Remember, all though you work there everyday, you don't' know what it's like for the people on the other side of the register. TALK TO YOUR CUSTOMERS! Ask them what they are looking for, what they are willing to put up with, explain your concerns.
posted by wfrgms at 9:50 AM on July 6, 2009

It looks like NoCat's captive portal functionality was integrated into products such as the Linksys WRT54G running OpenWrt.
posted by harmfulray at 9:52 AM on July 6, 2009

My favorite free-wifi cafe in Oakland has the password written on a chalkboard on the wall. It's painless and easy and I don't think they'd get as many happy customers if they required a more intensive and invasive sign in. If you want to gather e-mail addresses or connect with your customers on facebook or twitter, have a clipboard and pen next to the register. Ask people to add their contact info to the mailing list or whatever when they order.
posted by JenMarie at 9:56 AM on July 6, 2009

The community wifi group Ile Sans Fils develops the captured portal program WifiDog which also runs over OpenWrt.
posted by gmarceau at 10:04 AM on July 6, 2009

Just curious, but what is the reason for wanting to limit access?
posted by orme at 10:04 AM on July 6, 2009

Response by poster: The system I am thinking of is similar to Panera Bread...very simple painless one page. No major hoops to jump through.
posted by 4chrisd at 10:06 AM on July 6, 2009

Not exactly what you are looking for but you could setup a pfSense router, it does captive portal and so much more very easily.
posted by DJWeezy at 10:14 AM on July 6, 2009

My favorite local coffee shop has the password (their telephone number) written on a box where you can deposit a donation if you choose.

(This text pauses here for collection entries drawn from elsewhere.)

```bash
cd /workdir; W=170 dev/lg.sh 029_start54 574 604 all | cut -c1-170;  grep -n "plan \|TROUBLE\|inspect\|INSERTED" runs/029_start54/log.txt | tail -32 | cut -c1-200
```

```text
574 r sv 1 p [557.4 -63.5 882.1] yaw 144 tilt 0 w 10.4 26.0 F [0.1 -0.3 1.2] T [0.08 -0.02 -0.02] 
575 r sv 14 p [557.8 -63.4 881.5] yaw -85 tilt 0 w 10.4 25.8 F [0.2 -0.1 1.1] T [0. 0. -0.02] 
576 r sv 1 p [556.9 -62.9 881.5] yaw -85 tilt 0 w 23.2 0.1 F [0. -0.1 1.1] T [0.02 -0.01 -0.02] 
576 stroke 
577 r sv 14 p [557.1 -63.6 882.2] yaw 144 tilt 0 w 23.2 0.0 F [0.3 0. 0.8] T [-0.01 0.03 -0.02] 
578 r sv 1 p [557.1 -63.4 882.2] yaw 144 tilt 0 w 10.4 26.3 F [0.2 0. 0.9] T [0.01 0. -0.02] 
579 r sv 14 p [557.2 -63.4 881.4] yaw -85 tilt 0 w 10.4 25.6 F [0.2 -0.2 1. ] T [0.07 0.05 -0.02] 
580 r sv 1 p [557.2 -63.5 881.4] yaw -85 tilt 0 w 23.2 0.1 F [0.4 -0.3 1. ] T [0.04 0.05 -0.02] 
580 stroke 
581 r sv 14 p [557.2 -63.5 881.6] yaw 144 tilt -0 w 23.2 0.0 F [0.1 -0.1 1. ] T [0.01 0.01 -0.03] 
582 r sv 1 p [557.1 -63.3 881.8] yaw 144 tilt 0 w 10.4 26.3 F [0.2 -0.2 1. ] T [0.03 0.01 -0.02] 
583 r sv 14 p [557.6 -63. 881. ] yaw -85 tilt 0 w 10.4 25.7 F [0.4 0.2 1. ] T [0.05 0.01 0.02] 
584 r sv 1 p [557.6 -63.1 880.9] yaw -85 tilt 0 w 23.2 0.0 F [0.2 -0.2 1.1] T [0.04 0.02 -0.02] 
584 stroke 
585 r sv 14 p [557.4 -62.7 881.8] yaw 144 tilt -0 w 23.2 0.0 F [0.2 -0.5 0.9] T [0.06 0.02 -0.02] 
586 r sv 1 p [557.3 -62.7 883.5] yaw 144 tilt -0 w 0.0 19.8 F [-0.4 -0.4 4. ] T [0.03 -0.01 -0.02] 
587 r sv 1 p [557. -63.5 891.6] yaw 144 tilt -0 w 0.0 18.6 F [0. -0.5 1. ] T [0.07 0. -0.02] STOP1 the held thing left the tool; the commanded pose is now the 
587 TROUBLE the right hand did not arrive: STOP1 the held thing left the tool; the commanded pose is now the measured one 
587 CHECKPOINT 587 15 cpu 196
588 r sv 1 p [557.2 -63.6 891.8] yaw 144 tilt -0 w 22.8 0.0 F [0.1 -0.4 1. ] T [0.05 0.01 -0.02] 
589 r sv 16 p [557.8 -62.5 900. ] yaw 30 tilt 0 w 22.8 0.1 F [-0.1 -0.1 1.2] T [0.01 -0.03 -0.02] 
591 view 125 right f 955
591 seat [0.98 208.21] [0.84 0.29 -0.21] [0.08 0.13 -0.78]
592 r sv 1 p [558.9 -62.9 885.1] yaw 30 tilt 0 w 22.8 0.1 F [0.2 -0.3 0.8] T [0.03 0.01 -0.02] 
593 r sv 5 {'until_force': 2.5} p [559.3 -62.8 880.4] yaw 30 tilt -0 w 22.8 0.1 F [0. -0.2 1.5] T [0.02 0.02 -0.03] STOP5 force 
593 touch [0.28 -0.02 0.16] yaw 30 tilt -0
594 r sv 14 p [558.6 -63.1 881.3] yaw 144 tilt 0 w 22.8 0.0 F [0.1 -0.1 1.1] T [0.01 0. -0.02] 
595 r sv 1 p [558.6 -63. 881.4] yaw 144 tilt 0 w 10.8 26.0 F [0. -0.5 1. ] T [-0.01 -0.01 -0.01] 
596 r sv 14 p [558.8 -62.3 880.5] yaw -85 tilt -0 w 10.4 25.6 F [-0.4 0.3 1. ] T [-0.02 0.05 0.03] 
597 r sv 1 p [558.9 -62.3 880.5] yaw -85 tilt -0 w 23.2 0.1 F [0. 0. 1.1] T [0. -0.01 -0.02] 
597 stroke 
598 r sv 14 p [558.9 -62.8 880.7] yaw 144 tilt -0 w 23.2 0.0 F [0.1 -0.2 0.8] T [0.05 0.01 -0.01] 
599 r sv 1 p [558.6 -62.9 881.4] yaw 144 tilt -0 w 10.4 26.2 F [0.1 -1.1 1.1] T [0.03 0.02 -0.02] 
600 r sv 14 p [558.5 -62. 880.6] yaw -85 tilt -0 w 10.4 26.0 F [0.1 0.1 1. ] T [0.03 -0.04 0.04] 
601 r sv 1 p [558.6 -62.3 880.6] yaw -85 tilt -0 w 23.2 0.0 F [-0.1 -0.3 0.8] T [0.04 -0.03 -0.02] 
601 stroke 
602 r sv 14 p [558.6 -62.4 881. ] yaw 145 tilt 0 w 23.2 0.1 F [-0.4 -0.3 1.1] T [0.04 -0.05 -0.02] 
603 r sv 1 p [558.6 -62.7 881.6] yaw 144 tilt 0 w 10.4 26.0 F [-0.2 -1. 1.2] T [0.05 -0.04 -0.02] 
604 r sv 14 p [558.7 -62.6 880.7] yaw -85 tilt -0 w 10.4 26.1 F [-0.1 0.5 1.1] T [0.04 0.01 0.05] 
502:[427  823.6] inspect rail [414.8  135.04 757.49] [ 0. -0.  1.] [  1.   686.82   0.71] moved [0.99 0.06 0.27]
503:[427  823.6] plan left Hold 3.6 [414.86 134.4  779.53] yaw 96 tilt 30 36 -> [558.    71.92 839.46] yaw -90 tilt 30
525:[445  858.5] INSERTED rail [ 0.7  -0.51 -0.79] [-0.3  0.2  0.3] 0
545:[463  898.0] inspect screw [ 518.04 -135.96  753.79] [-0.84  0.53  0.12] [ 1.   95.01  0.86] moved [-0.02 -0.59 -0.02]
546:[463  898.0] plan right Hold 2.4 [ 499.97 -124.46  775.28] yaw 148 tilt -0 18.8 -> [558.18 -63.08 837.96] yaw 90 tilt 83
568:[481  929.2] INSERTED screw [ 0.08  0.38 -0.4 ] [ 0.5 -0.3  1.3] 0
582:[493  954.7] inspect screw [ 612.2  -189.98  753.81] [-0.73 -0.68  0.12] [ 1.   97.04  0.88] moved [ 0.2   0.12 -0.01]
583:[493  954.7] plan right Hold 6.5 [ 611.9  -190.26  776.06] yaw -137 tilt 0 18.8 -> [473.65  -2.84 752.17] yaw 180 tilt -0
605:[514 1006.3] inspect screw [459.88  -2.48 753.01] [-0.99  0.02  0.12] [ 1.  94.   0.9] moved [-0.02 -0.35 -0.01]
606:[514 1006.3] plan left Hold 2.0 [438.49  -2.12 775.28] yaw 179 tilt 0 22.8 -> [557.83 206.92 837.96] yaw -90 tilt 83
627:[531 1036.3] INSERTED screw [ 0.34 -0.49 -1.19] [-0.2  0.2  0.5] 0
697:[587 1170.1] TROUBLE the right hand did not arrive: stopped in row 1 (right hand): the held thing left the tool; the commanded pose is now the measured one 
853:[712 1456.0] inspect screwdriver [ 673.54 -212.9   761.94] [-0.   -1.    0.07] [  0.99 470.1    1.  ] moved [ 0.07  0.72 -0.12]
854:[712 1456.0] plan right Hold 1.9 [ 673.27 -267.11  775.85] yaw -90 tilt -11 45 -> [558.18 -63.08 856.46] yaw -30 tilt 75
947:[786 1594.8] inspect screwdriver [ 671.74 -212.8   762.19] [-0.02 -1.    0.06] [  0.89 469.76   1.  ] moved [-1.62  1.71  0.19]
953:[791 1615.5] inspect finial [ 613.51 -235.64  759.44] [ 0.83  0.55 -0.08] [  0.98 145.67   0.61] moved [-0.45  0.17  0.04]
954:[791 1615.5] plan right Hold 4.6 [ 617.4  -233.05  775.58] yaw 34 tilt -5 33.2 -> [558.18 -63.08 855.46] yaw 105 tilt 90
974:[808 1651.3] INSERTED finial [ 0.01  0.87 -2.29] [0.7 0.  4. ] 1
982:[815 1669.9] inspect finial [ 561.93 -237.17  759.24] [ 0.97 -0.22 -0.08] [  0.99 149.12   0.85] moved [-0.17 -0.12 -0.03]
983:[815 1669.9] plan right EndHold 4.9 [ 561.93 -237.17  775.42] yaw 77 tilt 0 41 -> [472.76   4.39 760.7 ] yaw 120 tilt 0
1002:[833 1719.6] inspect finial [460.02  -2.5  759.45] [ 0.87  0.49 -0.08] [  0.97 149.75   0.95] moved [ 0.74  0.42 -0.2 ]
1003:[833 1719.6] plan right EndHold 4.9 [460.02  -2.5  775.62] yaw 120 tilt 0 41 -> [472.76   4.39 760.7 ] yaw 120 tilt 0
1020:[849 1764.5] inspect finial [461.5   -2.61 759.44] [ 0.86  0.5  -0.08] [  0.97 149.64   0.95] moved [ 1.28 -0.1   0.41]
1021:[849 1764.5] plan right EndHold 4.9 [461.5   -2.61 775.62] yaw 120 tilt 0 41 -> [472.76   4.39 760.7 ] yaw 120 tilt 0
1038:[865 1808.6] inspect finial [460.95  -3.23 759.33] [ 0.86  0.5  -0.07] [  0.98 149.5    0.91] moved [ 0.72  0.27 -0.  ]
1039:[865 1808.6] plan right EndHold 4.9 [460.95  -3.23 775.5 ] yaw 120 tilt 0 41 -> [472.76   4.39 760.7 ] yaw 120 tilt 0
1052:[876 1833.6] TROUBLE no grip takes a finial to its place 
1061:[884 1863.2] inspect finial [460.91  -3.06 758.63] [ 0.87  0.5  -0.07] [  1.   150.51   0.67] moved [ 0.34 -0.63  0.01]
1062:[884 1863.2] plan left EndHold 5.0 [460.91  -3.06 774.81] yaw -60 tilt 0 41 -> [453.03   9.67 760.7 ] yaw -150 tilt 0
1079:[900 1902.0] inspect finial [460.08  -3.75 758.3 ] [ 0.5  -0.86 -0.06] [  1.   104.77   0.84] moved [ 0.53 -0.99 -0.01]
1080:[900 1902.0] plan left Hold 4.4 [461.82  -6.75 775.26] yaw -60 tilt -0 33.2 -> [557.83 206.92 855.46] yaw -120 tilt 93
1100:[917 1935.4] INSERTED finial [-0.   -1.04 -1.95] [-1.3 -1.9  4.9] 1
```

One coffee shop I visited in Georgia had the idea to change the password once or twice a week with a special - the password one day was "itshottryanicedmocha" and another time it was "ourpastriesarethebestyoushouldgetone" or something similar.
posted by sephira at 10:20 AM on July 6, 2009 [4 favorites]

If you explain why you want to limit access, you'll get more helpful suggestions.

Many coffeehouses do use some sort of single-use system with an access code printed on the receipt. I've also been in hotels that work that way. But I have not noticed what software they are using to achieve this.

I'd never give an e-mail address, at least, not a real one. And how will you verify it anyway without giving internet access?
posted by rokusan at 10:20 AM on July 6, 2009

The easiest way is install dd-wrt firmware for that router. Then you go into the services menu and add nocat splash to it.

I am a network tech at a library and this is how we are running our wireless.

Trust me with help on the forums you can do it yourself.

Like i stated we are using dd-wrt with the nocat splash option enabled and it works wonders.
posted by majortom1981 at 12:15 PM on July 6, 2009

These guys had a neat idea.
posted by chazlarson at 1:08 PM on July 6, 2009

Just a quick note that you should not treat the encrypted (and please do encrypt it - it protects your customers) wireless (whatever solution you go with) should not be treated as a "trusted" network zone and should not be part of your business infrastructure. No "company" PCs should use it for their daily driver internet connection.